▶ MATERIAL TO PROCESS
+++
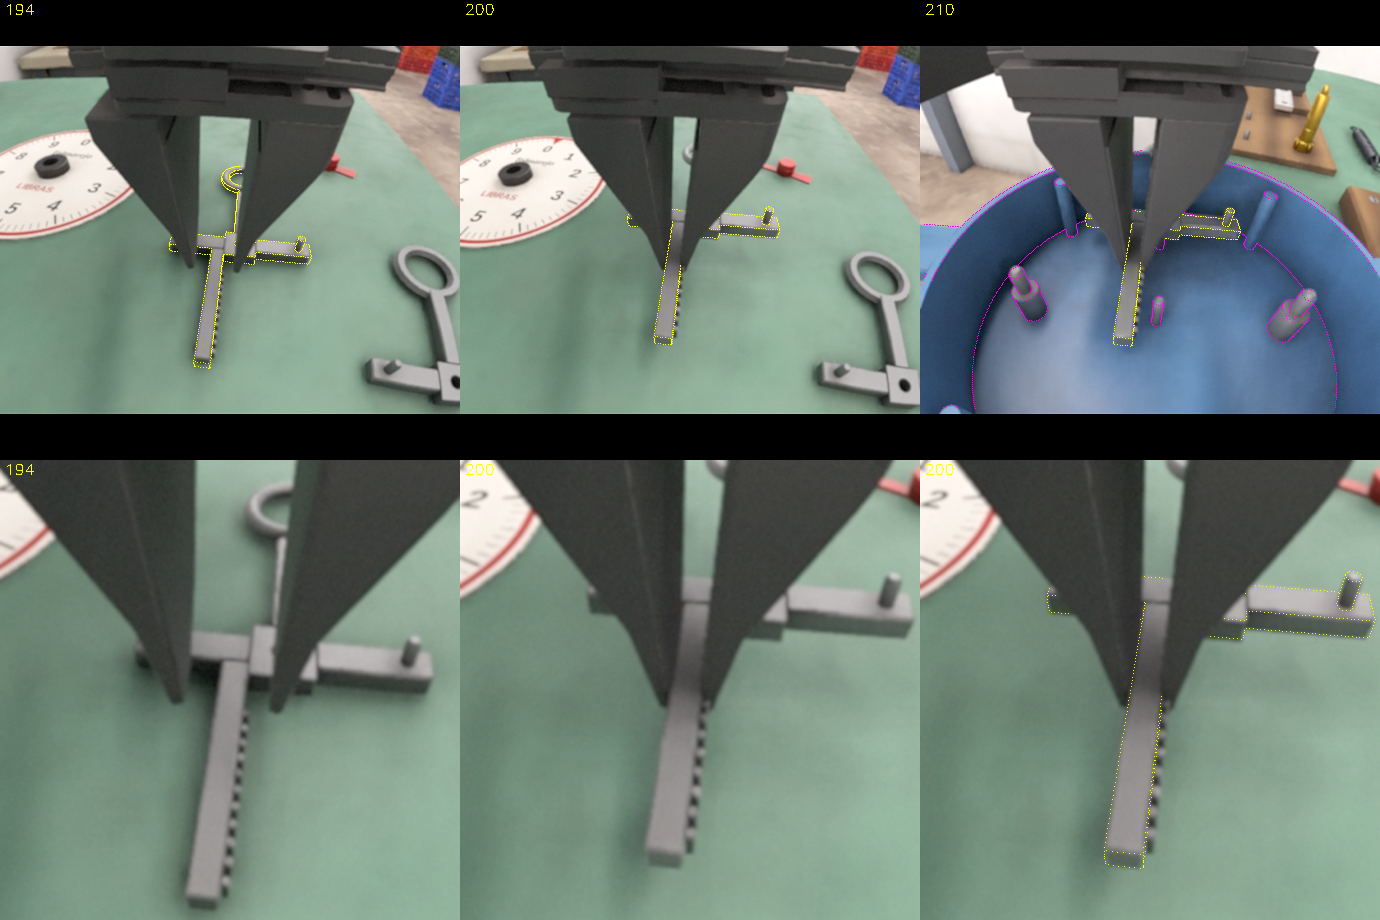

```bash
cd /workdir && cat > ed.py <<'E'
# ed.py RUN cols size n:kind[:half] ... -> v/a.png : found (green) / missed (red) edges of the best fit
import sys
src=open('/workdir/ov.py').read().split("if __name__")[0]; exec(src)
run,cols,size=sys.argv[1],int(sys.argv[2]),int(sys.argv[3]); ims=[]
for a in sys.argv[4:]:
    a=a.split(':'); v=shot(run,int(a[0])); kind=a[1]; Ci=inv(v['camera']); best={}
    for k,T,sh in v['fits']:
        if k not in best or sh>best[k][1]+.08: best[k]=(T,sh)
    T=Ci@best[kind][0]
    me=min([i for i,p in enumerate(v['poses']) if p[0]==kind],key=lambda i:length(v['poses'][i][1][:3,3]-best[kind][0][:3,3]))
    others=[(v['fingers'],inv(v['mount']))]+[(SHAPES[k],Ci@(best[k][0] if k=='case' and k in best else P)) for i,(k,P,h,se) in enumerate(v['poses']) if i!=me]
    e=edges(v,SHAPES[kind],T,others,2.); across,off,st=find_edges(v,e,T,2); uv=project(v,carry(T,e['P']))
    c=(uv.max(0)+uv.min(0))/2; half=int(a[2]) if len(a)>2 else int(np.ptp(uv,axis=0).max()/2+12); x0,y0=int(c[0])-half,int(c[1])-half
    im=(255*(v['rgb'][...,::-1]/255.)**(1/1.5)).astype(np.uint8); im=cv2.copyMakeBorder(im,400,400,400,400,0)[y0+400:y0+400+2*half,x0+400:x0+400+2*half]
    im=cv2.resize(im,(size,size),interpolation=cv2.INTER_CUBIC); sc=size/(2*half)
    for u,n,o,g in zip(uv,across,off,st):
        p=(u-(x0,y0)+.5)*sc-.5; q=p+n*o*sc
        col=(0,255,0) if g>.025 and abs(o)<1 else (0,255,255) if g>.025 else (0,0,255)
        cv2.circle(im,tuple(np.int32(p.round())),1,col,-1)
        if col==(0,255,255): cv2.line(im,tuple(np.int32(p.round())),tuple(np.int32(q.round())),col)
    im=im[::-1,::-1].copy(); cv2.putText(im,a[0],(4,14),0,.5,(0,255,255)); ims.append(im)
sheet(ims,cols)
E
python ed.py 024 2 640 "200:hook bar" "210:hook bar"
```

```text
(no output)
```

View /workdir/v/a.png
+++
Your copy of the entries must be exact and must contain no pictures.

```bash
cd /workdir && cat > ed.py <<'E'
# ed.py RUN cols size n:kind[:half] ... -> v/a.png : found (green) / missed (red) edges of the best fit
import sys
src=open('/workdir/ov.py').read().split("if __name__")[0]; exec(src)
run,cols,size=sys.argv[1],int(sys.argv[2]),int(sys.argv[3]); ims=[]
for a in sys.argv[4:]:
    a=a.split(':'); v=shot(run,int(a[0])); kind=a[1]; Ci=inv(v['camera']); best={}
    for k,T,sh in v['fits']:
        if k not in best or sh>best[k][1]+.08: best[k]=(T,sh)
    T=Ci@best[kind][0]
    me=min([i for i,p in enumerate(v['poses']) if p[0]==kind],key=lambda i:length(v['poses'][i][1][:3,3]-best[kind][0][:3,3]))
    others=[(v['fingers'],inv(v['mount']))]+[(SHAPES[k],Ci@(best[k][0] if k=='case' and k in best else P)) for i,(k,P,h,se) in enumerate(v['poses']) if i!=me]
    e=edges(v,SHAPES[kind],T,others,2.); across,off,st=find_edges(v,e,T,2); uv=project(v,carry(T,e['P']))
    c=(uv.max(0)+uv.min(0))/2; half=int(a[2]) if len(a)>2 else int(np.ptp(uv,axis=0).max()/2+12); x0,y0=int(c[0])-half,int(c[1])-half
    im=(255*(v['rgb'][...,::-1]/255.)**(1/1.5)).astype(np.uint8); im=cv2.copyMakeBorder(im,400,400,400,400,0)[y0+400:y0+400+2*half,x0+400:x0+400+2*half]
    im=cv2.resize(im,(size,size),interpolation=cv2.INTER_CUBIC); sc=size/(2*half)
    for u,n,o,g in zip(uv,across,off,st):
        p=(u-(x0,y0)+.5)*sc-.5; q=p+n*o*sc
        col=(0,255,0) if g>.025 and abs(o)<1 else (0,255,255) if g>.025 else (0,0,255)
        cv2.circle(im,tuple(np.int32(p.round())),1,col,-1)
        if col==(0,255,255): cv2.line(im,tuple(np.int32(p.round())),tuple(np.int32(q.round())),col)
    im=im[::-1,::-1].copy(); cv2.putText(im,a[0],(4,14),0,.5,(0,255,255)); ims.append(im)
sheet(ims,cols)
E
python ed.py 024 2 640 "200:hook bar" "210:hook bar"
```

```text
(no output)
```

View /workdir/v/a.png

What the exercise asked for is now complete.